Chapter 8 The tooth-coloured restorative materials II
Compomers
Learning Objectives
From this chapter, the reader will:
• Understand what compomers are
• Appreciate the significance of their constituents and how these influence the properties of the material
• Understand how the constituents affect the material’s clinical performance
• Have an increased appreciation of how to use this type of material more effectively
• Be aware of the wide spectrum of usages and know the names of currently available commercial products.
Introduction
Compomers first appeared in the early 1990s in an attempt to combine the potential advantages of fluoride release as seen with the glass ionomer cements, with the many advantages of the resin composites. The aim was therefore to produce a resin composite which exhibited a sustained and effective release of fluoride. Previous attempts to achieve this had involved adding various fluoride salts to conventional resin composite formulations, but this proved to be less than successful. The mechanism of fluoride release relies on water being absorbed by the resin composite which then dissolves fluoride salts such as ytterbium fluoride followed by diffusion of fluoride ions out of the material. However, the nature of the resin composites meant that only the fluoride in the subsurface layers was released by this process because of the difficulty encountered by the fluoride ions in diffusing through the bulk of polymerized resin. Small amounts of fluoride were released initially but this was not sustained in the longer term. Unfortunately, another effect of these additions was to reduce the resin composite’s longevity because of degradation of the methacrylates.
Nomenclature
The commonly accepted name for these materials is ‘compomer’, which was coined by Dentsply, the manufacturer of Dyract, the first material of this type (Figure 8.1). However the generic name for this material is polyacid-modified resin composite, which effectively describes their composition and, by implication, their setting mechanism.
Composition
The material is essentially a composite in nature, in that it is composed of a resin components and a filler (Table 8.1).
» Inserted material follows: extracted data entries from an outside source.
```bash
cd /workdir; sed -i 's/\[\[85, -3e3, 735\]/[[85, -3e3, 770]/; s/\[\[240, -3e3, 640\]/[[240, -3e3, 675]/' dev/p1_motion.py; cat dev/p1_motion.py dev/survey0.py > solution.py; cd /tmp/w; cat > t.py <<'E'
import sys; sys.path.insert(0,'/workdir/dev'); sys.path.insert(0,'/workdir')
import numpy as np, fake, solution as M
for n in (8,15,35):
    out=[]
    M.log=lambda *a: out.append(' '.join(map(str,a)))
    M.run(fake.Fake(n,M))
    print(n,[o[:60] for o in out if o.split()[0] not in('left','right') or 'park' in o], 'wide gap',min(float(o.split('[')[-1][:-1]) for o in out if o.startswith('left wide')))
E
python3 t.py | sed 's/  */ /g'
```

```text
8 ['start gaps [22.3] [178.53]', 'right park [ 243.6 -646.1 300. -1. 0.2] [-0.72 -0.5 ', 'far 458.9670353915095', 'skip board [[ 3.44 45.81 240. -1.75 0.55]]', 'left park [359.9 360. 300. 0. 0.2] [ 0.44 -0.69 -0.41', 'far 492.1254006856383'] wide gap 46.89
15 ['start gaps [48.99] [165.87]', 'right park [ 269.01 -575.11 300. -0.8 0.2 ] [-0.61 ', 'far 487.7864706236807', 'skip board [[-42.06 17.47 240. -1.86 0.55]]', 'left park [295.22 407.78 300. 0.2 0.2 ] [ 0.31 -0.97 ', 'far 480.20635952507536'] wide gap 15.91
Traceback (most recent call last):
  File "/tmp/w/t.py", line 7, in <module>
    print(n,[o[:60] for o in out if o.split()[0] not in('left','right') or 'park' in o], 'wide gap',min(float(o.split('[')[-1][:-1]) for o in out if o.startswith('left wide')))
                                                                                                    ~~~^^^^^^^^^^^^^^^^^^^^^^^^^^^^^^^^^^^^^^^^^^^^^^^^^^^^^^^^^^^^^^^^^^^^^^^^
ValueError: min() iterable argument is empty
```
Component | Chemical example | Reason for inclusion |
---|---|---|
Filler | Fluoro-alumino-silicate glass | Imparts strength |
Source of fluoride ions for use in the secondary reaction | ||
Dimethacrylate monomer | Urethane dimethacrylate (UDMA) | Primary monomer forming the resin matrix |
Difunctional resin | TCB resin: the reaction product of butane tetracarboxylic acid and hydroxyethyl methacrylate | Cross-linking agent in the primary reaction |
Source of carboxyl groups for secondary reaction with glass | ||
Photo-activator and initiator | Camphorquinone | Required to effect light polymerization |
Tertiary amine | ||
Hydrophilic monomers | Glycerol dimethacrylate | Enhances water diffusion within resin matrix |
Resin component
The resin part has two monomeric components:
• A dimethacrylate, usually urethane dimethacrylate (UDMA) and
• A difunctional resin monomer, which has both carboxyl and methacrylate groups. Another type of resin which may perform in the same way is the methacrylated polycarboxylic acid found in some resin-modified glass ionomer cements (see Chapter 10).
Setting Reaction
The setting reaction is a two-stage process.
Stage 1
When the clinician is satisfied with the material’s placement in the cavity, the initial setting reaction is initiated by light as with the composite resins. This is a free radical polymerization reaction that leads to cross-linking of the end groups on the UDMA and the methacrylate groups on the difunctional resin to form a resin polymer matrix in which the glass is trapped (Figure 8.2).